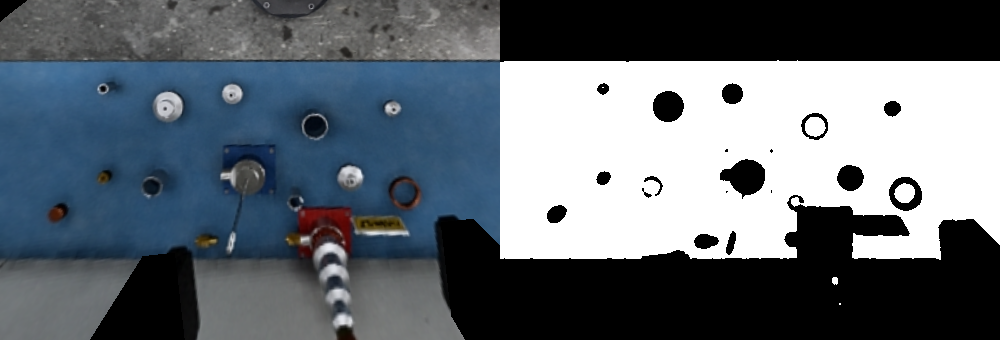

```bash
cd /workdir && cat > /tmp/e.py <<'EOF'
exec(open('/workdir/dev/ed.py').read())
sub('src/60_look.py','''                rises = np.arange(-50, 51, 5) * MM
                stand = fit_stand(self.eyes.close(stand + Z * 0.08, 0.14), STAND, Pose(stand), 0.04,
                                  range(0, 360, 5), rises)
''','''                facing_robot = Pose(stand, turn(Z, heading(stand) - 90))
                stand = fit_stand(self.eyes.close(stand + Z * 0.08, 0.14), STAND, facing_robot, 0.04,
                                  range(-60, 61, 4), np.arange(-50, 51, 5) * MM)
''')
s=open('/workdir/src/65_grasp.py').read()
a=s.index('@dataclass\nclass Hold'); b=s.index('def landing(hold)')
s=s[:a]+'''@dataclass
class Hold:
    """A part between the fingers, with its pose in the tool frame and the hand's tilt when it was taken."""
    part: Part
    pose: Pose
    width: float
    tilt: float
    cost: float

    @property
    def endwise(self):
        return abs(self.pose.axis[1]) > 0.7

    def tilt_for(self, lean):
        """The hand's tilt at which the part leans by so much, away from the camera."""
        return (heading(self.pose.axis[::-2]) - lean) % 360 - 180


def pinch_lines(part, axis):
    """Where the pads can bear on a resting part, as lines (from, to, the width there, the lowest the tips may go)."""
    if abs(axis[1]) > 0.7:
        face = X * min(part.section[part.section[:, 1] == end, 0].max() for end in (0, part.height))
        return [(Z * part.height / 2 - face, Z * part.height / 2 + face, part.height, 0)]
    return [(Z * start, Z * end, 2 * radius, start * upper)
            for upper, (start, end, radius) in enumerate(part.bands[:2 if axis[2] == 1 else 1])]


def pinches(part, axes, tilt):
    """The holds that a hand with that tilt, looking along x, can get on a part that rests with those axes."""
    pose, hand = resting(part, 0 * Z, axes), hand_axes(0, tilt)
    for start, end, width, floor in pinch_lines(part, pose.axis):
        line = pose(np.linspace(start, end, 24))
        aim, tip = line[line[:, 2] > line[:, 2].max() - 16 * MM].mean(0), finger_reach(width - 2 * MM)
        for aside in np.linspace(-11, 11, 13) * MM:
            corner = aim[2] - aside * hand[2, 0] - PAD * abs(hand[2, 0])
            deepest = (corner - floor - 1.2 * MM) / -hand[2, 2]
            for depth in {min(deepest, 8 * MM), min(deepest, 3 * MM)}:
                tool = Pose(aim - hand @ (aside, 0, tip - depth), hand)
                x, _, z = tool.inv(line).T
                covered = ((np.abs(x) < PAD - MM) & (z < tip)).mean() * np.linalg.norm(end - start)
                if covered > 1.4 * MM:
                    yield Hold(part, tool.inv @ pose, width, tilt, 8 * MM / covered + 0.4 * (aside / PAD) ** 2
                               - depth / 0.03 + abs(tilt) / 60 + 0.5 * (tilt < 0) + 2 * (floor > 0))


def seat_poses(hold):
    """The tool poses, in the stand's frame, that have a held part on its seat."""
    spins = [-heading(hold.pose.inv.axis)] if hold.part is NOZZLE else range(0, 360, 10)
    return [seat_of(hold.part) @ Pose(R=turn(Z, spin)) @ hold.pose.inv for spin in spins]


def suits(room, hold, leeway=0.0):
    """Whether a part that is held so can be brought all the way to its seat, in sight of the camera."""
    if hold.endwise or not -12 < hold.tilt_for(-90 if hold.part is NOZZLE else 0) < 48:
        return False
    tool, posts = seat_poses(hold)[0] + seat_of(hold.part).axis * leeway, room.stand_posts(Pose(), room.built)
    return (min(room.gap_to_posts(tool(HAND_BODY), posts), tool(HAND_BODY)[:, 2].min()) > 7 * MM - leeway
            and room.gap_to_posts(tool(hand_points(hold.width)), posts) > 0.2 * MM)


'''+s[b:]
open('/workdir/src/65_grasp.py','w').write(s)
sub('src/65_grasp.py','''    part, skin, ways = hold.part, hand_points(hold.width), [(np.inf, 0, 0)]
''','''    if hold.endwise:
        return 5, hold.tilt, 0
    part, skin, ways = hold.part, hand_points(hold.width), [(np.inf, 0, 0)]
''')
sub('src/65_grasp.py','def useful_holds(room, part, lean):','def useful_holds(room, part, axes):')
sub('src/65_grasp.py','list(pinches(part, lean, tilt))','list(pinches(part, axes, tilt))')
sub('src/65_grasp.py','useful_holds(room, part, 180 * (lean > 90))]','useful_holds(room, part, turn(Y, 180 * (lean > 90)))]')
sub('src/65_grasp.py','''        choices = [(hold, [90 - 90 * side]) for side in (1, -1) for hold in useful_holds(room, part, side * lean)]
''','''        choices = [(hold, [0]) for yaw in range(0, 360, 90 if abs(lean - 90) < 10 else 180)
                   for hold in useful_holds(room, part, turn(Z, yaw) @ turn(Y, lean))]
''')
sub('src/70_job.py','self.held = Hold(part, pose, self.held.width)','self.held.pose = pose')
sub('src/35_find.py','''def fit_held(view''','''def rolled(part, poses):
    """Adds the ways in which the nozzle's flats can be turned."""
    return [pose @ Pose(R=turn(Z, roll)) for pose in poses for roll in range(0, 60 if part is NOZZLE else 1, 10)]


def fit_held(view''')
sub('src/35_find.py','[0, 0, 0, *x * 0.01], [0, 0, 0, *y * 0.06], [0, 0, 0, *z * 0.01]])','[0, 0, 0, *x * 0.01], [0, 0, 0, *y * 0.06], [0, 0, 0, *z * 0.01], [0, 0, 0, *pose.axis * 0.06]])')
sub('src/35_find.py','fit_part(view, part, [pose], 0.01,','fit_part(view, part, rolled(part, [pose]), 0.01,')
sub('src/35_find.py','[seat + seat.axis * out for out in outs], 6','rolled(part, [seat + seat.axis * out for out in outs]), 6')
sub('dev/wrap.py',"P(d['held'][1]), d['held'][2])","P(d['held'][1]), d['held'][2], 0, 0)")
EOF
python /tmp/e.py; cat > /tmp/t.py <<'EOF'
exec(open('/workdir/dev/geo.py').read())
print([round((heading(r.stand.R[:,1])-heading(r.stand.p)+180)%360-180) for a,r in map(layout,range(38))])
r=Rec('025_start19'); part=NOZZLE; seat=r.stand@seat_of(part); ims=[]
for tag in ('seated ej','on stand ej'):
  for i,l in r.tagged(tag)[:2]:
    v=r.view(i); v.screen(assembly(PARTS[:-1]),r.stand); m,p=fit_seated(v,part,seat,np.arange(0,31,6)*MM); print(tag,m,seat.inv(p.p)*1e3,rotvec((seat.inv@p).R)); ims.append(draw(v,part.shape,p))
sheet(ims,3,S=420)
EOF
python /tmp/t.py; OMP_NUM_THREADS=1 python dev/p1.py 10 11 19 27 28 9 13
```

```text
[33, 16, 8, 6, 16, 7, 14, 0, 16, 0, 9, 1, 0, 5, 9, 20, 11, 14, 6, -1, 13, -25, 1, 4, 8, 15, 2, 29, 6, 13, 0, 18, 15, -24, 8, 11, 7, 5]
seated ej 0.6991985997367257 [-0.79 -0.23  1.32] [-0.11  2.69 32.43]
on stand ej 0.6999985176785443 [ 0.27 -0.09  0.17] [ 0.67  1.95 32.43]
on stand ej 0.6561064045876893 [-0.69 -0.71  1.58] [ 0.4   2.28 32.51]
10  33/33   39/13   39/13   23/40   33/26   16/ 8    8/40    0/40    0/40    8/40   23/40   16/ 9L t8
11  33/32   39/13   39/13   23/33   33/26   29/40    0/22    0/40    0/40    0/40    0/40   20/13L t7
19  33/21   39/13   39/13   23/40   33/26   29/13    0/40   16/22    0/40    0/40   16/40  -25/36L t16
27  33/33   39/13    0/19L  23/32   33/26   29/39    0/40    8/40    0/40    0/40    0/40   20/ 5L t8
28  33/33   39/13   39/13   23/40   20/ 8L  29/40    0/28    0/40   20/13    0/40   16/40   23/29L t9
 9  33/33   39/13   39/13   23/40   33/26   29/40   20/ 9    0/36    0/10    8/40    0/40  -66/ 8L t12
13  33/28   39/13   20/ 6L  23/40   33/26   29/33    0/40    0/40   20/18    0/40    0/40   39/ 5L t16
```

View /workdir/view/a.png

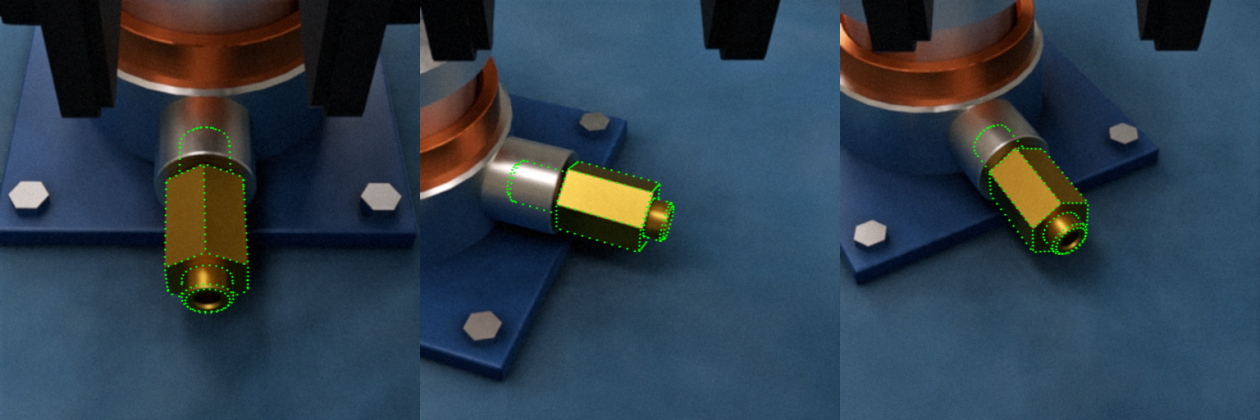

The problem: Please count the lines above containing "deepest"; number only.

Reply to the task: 2